図2】同上、工程の情報の入力画面の一例である。
図3】同上、作業計画表の表示画面の一例である。
【発明を実施するための形態】
【0010】
以下、本発明の農業用の工程管理システムについて、添付した図面に基づき説明する。なお、本発明は以下の実施例に限定されるものではなく、種々の変形実施が可能である。
【0011】
処理手順を示す図1において、10は作物の生育の工程の情報であり、工程の情報10は、工程管理システムの使用者によって、工程入力手段(図示せず)によりデータベース20に入力される。なお、工程の情報10には、圃場情報、作物情報、人員情報、機械情報、資材情報、それぞれの工程の日数が含まれる。
【0012】
図2に工程の情報10の入力画面を示す。工程管理システムの使用者は、工程の情報10として、はじめに、作物名、品種名、育成手順名(工程ライン名)、圃場番号を入力し、つぎに、各工程名を入力する。ここで、作業工程だけでなく、発芽、開花など、作業や生育のポイントとなるものは工程としてとらえる。そして、播種から収穫開始日までの作業の基準となるすべての工程の工程名と、それぞれのリードタイム(日数)を設定して入力する。なお、路地の播種は、気温や降水量などの天候の条件によって変わってくるため、平均的なリードタイム(日数)としておく。最後に、作業に使用する肥料、農薬、資材の情報を入力する。
【0013】
工程の情報10の入力が完了すると、データベース20に格納された工程の情報10に基いて、作業計画表出力手段(図示せず)により作業計画表30が出力される。
【0014】
図3に作業計画表出力手段により出力された作業計画表30の表示画面を示す。作業計画表30に表示された作業をクリックすると、その作業に必要な肥料、農薬、資材の情報が表示される。
【0015】
工程管理システムの使用者は、作業計画表30に表示された計画日に従って農作業を行い、圃場における作物の生育状態を確認する。圃場における作物の生育状態の情報は、工程管理システムの使用者によって、生育状態入力手段(図示せず)によりデータベース20に入力される。
【0016】
判定手段(図示せず)は、作業計画表出力手段により出力された作業計画表30と生育状態入力手段により入力された生育状態の情報とを比較して、作業計画表通りの生育状態であるかどうかを判定40する。
【0017】
判定手段により、作物の生育状態が作業計画表30に示された日付通りの生育状態であると判定40された場合には、作業指示書出力手段により作業指示書50が出力される。
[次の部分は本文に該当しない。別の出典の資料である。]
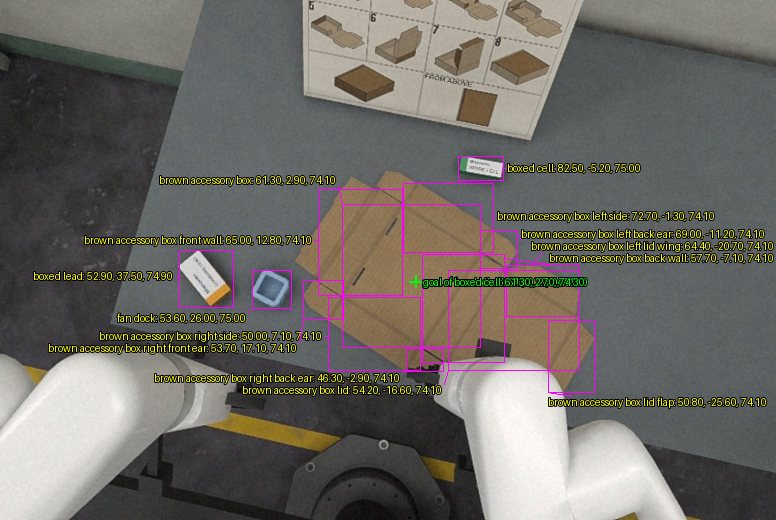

工程管理システムの使用者は、作業指示書出力手段により出力された作業指示書50に従って作業60する。作業した結果は、工程管理システムの使用者により入力された作業開始の情報と作業終了の情報として、作業入力手段(図示せず)によりデータベース20に入力され、自動的に記録される。
【0018】
一方、判定手段により、作物の生育状態が作業計画表30に示された日付通りの生育状態でないと判定40された場合には、工程管理システムの使用者によって、作業計画変更入力手段により作業計画変更の情報70が入力される。工程管理システムの使用者によって、作業計画変更の情報70が入力されると、データベース20に格納された工程の情報10が更新され、更新された作業計画表30が出力される。このとき、それぞれの工程に対してデータベース20に入力されて設定されているリードタイム(日数)に基づき、作業計画表30に記載されたその後の工程の日程は、自動的に更新される。
【0019】
このほか、天候、山ならし(作業の平準化)等の理由で作業計画の変更が必要な場合は、工程管理システムの使用者によって、作業計画変更の情報70の入力が可能であり、作業計画変更の情報70の入力の都度、更新された作業計画表30が出力される。例えば、発芽までの日数は特に気温や降水量などの気象条件に左右されやすいが、発芽を確認したら、その後の収穫までの工程について、リードタイム(日数)に基いて簡単に作業計画を変更することができる。発芽以外の工程においても、天候や生育状況、作業の都合など必要に応じて、作業計画を変更することができる。
【0020】
また、作業を予定していても、雨などの天候により作業できない可能性もあることから、作業適正日を中日としたリードタイム(日数)を設定し、前後何日かを作物、作業内容により許容できる予備日として変更することができる。これにより、作業日の変更による作物の生育状態に影響を与えるリスクを回避することができる。
【0021】
以上のように、本実施例の工程管理システムによれば、複数の圃場で多品種の作物を生産する場合において、すべての圃場、作物ごとに、農作業の計画を立て、人員、機械、資材等の配置を含めた、全体の工程を管理することができる。したがって、農業の経験の浅い者でも農作業の予定を組むことができ、人員、機械、資材等の管理を簡単に行うことができる。また、本実施例の工程管理システムを用いて農作業を行うことにより、農業の経験の浅い者でも短期間で理論的に農作業の工程を理解し、農作業の計画作成、変更の知識を習得することができる。
【0022】
また、農作業の現場において、スマートフォンなどの携帯情報端末を介して本実施例の工程管理システムを使用することによって、工程管理システムの複数の使用者の間の情報共有を図ることができる。
【0023】
また、農作業のすべての工程のリードタイム(日数)のデータを蓄積して次年度に活用することにより、作業計画の精度を向上させることができる。
【0024】
さらに、農作業のすべての工程のリードタイム(日数)を数値化し、そのデータに気象条件、生育状態の情報を合わせることで、人工知能(AI)の活用も可能となる。
【符号の説明】
【0025】
10 工程の情報
30 作業計画表
40 判定
50 作業指示書
60 作業
70 作業計画変更の情報
【要約】
【課題】農業の経験の浅い者でも農作業の予定を組むことができ、複数の圃場で多品種の作物を生産する場合において、人員、機械、資材等の管理を簡単に行うことを可能にする、農業用の工程管理システムを提供する。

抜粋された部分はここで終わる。